Йонас. Это я уже видел во сне: местность, которая мне незнакома — точно такая же! — и кого я встречаю? — Катрин Шимански, и ты такая странная. Ты все знаешь. Я вообще не испытываю перед тобой страха. Впервые в жизни. Собственно, даже и говорить нечего. Я говорю, что я люблю тебя. Говорю, конечно, не впрямую, но ты понимаешь. О том, почему я не хотел, чтобы ты у меня жила, — ни слова. Мы просто здесь, и я вижу, как ты радуешься. Ты говоришь: нам нельзя прикасаться друг к другу! Но ты такая нежная, какой я тебя вовсе не помню… Сон был довольно длинный и сложный, и я знаю только, что вообще не боялся. Все совсем легко. Лишь когда проснулся, я снова вспомнил: ведь Катрин Шимански умерла. Год назад. Потому ты и сказала: нам нельзя прикасаться друг к другу.

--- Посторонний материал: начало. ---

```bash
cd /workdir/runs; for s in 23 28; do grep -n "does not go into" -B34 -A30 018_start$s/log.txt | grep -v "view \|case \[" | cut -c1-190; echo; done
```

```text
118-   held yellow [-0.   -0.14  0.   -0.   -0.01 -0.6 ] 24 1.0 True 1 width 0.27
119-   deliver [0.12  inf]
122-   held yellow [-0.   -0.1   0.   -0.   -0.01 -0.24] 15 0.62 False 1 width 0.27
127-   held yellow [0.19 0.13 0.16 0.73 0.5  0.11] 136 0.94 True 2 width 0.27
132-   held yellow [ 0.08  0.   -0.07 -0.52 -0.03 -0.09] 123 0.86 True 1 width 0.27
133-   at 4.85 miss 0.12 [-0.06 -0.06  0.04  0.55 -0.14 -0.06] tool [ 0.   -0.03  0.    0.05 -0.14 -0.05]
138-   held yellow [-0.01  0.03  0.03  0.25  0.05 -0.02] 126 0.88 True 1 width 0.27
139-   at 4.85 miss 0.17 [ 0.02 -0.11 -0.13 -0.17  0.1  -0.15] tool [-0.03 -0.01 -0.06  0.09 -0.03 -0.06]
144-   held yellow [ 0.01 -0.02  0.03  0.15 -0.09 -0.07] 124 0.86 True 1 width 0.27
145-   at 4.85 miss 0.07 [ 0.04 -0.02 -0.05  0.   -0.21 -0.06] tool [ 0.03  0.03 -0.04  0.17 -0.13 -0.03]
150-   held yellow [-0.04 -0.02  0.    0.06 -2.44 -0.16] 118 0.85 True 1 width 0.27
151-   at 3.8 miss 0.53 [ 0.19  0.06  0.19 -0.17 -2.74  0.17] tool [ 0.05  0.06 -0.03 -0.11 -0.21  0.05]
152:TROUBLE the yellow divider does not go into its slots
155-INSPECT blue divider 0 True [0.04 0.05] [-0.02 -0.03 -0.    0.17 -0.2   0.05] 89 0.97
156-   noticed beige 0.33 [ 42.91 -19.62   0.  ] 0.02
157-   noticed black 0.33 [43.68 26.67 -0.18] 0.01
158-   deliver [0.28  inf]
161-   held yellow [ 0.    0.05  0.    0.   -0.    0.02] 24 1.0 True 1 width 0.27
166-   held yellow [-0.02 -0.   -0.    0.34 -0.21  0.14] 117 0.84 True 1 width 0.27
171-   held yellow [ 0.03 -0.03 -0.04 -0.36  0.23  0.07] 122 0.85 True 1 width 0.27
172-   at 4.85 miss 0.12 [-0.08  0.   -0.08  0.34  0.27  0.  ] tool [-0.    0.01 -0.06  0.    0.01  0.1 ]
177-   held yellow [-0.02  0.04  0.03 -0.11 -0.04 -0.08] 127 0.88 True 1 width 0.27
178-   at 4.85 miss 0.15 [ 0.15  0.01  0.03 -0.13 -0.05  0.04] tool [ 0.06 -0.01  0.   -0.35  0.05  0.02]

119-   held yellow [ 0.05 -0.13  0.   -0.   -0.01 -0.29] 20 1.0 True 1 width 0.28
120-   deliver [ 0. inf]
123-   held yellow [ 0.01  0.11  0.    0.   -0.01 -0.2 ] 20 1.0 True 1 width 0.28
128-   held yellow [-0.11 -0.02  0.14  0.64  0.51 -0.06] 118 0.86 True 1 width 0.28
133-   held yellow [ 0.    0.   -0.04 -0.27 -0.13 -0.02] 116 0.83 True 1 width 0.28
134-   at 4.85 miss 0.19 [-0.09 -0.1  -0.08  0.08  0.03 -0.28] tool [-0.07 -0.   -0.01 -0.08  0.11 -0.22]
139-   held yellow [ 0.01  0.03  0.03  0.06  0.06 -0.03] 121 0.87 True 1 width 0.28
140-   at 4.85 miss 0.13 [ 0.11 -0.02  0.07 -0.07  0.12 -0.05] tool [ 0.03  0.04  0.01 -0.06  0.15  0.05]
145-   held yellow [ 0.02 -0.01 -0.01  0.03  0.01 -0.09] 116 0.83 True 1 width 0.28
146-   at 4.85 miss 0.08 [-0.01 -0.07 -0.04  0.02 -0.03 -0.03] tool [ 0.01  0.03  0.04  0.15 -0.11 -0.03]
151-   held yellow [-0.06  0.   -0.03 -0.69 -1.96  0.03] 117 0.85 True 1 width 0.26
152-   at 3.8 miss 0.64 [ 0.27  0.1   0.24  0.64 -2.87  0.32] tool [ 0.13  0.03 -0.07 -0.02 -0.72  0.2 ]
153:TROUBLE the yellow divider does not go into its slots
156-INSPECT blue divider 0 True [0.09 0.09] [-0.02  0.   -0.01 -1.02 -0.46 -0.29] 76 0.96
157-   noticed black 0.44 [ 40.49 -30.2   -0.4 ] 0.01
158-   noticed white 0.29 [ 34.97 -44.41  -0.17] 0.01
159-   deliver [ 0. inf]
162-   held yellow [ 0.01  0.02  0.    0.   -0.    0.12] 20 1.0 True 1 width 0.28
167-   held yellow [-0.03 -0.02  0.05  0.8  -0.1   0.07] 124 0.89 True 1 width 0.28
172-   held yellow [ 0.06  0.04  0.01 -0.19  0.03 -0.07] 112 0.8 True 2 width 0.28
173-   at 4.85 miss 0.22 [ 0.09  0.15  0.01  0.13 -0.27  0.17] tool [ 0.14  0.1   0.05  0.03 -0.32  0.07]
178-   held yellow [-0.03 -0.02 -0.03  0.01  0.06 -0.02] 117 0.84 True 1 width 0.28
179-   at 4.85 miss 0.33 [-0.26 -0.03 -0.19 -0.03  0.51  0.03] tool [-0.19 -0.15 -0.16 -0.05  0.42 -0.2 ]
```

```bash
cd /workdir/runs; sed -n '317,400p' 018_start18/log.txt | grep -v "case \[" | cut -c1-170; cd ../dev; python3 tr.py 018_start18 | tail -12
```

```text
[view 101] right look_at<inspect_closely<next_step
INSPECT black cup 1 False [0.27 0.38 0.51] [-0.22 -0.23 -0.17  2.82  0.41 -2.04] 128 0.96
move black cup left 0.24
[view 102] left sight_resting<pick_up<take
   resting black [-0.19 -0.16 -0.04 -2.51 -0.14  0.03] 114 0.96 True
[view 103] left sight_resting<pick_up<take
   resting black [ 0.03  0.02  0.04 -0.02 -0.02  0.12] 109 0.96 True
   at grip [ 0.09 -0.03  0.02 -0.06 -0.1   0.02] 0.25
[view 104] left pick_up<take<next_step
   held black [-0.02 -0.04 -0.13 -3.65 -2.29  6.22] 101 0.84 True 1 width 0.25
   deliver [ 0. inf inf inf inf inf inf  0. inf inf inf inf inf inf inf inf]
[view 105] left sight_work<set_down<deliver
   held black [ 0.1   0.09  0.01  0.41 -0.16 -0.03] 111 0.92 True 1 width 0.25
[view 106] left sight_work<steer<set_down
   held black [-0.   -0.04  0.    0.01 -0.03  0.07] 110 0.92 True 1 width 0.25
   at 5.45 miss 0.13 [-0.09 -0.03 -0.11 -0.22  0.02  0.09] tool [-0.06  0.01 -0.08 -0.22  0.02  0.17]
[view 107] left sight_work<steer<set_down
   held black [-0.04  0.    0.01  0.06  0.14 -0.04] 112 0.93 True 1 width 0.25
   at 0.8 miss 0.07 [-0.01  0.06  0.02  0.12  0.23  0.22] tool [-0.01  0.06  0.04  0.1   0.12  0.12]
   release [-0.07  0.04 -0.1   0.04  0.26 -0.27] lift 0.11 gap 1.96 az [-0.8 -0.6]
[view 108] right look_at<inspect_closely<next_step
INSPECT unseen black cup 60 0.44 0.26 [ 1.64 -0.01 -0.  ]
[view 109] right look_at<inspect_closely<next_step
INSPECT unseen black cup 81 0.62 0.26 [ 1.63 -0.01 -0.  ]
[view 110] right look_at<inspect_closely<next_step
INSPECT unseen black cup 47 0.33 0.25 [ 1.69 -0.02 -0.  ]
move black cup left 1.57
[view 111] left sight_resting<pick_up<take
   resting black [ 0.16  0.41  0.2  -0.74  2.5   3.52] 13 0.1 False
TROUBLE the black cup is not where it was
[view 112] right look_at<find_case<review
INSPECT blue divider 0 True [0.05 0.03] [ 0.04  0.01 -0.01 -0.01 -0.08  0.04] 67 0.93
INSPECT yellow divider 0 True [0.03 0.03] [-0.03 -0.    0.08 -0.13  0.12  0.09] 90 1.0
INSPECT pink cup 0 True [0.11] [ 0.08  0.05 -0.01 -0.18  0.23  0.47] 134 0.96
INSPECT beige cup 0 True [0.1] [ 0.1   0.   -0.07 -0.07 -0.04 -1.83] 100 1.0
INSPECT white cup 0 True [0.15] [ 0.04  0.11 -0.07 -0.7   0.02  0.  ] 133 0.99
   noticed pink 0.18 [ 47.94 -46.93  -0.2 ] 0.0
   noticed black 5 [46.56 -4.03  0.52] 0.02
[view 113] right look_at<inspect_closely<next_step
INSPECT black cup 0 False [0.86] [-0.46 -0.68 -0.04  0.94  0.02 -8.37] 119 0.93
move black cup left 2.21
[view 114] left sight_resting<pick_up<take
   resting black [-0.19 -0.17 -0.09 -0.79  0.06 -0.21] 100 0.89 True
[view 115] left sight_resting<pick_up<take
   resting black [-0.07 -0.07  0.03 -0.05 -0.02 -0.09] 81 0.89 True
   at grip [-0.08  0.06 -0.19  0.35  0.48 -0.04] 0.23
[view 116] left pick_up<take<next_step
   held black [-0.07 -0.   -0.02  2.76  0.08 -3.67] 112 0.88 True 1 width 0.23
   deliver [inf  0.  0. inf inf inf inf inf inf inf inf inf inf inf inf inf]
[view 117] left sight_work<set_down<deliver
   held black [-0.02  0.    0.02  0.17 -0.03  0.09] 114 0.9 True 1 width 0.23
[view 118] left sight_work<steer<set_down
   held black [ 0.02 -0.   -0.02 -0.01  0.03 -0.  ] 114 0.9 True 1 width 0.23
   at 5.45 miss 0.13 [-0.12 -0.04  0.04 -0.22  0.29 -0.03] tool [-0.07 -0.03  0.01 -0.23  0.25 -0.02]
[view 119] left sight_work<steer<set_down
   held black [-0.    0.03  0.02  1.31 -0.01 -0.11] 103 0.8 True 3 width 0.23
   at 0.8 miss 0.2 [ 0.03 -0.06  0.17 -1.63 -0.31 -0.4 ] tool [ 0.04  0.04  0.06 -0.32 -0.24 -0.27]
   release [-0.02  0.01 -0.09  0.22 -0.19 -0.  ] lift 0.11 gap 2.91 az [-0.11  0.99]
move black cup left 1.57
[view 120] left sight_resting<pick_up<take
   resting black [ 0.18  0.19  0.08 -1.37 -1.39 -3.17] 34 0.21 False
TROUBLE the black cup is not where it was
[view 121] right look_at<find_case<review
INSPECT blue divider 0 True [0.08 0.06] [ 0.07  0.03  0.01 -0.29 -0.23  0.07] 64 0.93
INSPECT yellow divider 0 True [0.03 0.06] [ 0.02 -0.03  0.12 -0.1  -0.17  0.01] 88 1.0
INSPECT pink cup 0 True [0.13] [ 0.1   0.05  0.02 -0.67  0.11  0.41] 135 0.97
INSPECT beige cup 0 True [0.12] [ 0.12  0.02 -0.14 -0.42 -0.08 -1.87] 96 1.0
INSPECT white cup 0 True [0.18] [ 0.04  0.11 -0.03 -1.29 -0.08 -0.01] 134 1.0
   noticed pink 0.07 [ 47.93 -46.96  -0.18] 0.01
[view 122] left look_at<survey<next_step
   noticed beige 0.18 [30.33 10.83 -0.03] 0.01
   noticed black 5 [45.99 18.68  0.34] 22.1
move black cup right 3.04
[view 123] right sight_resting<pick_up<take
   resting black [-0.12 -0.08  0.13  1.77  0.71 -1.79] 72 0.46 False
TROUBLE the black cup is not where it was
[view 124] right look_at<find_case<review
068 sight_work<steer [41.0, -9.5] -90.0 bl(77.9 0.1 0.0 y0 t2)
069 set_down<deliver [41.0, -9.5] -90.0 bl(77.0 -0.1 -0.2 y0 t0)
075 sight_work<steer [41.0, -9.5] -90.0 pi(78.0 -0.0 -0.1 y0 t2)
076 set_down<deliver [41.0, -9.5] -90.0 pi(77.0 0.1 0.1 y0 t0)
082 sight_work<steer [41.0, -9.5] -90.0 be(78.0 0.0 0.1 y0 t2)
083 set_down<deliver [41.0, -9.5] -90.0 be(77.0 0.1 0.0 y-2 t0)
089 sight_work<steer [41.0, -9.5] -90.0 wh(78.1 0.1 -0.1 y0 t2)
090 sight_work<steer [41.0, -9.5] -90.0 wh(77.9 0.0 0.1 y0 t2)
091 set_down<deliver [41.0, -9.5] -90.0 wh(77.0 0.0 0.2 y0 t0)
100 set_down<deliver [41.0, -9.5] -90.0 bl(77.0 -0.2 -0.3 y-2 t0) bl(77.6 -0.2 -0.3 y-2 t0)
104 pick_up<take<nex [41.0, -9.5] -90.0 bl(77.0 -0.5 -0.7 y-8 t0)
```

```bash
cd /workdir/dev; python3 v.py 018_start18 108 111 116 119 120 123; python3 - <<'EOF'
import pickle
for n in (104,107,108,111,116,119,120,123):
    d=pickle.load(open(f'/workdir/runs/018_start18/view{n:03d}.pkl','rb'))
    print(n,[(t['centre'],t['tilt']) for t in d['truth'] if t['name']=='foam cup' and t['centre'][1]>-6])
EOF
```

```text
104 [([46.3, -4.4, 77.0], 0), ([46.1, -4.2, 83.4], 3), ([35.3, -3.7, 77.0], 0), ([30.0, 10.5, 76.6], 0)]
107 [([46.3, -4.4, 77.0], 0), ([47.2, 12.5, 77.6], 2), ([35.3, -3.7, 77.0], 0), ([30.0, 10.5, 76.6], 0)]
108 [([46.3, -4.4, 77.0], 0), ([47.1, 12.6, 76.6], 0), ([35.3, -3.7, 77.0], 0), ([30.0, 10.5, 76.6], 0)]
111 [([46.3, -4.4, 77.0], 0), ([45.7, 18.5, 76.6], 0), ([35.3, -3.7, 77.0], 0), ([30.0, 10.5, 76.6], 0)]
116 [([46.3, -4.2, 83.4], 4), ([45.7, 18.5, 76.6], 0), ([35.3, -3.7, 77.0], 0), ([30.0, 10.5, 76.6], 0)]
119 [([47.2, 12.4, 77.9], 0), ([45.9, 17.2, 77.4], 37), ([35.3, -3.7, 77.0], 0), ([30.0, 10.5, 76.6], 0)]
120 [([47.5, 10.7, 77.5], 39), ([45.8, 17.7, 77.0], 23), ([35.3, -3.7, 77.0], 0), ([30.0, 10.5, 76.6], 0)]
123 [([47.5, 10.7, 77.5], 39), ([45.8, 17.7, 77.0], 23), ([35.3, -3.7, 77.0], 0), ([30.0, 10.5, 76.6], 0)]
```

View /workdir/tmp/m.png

Сосед с поперечной флейтой, в одной рубашке с подтяжками и в домашних тапочках, снова репетирует свою мелодию, пока не ошибается. Клошар, сидящий на земле поодаль от него, насвистывает ему правильную мелодию. Сосед смотрит на Клошара.
Клошар. Парень, у нас уйма времени.
Сосед с поперечной флейтой пробует сыграть еще раз.
Старик с удочкой в одиночестве, смотрит на удочку.
Молодой испанец из республиканской милиции заряжает тем временем свою вычищенную винтовку.
Старик. Так ты заряжал винтовку, Карлос, нашу английскую винтовку. Ты погиб у меня на глазах, в ноябре тридцать седьмого. Позднее я побывал в вашей деревне, на наших тамошних позициях, но от них не осталось и следа. У них сохранилась лишь одна твоя фотография, маленькая и совсем пожелтевшая: вот как ты сейчас здесь сидишь.
Йонас стоит в одиночестве.
Йонас. Революция грядет. Меньшинство сознает это, большинство подтверждает это своим страхом. Грядущая революция обессмертит нас, даже если мы до нее не доживем.
Клошар стоит в одиночестве.
Клошар. Моя память иссякла, роли моей жизни теперь играют другие, и постепенно мертвые становятся сами себе противны.
Молодой пастор, также в одиночестве.
Пастор. Придет свет, прежде нами невиданный, и рождение без плоти, другими, чем после нашего первого рождения, пребудем мы, потому что мы были, и без страха смерти пребудем мы, рожденные в вечности.
Катрин одна в белом кресле-качалке; рядом с ней чемодан, на котором лежит пальто, по другую сторону ваза с розами.
Катрин. Дедуля!
Старик вытаскивает удочку, на которой ничего нет, и снова ее забрасывает.
Вечность банальна.
Роже
Франсина
Молодая пара
Прохожие
Продавец газет
Жандарм
Клошар
Мраморная скамья в городском парке, рядом зеленая металлическая урна для мусора, больше ничего не видно. Ночь. На скамье Франсина и Роже в лучах дуговой лампы.
Роже. Франсина, скажи что-нибудь!
Она молчит.
Перед нами, прямо, черный ренессанс, решетка парка, я не забыл: наконечники решетки позолочены. Я даже готов держать пари: это была скамейка из чугуна и дерева.
Вдали шум транспорта, затем тишина. Светофор, которого не видно, переключается каждые пятьдесят секунд. Очевидно, это пересечение большой улицы с маленькой; в одном направлении оживленное движение, слышен шум множества автомашин, трогающихся с места при зеленом свете, а иногда и рев автобуса, в другом направлении лишь отдельные машины, то есть шум не одинаков: он то длится дольше (до семи секунд), то — через пятьдесят секунд, — лишь непродолжительно.
Франсина. Не надо меня провожать, Роже.
Роже. Так ты говорила.
Франсина. Иногда я тебя ненавижу, Роже, но никогда не забуду, Роже, что когда-то очень тебя любила.
Роже. Так ты говорила.
Франсина. Нам не надо было жить вместе.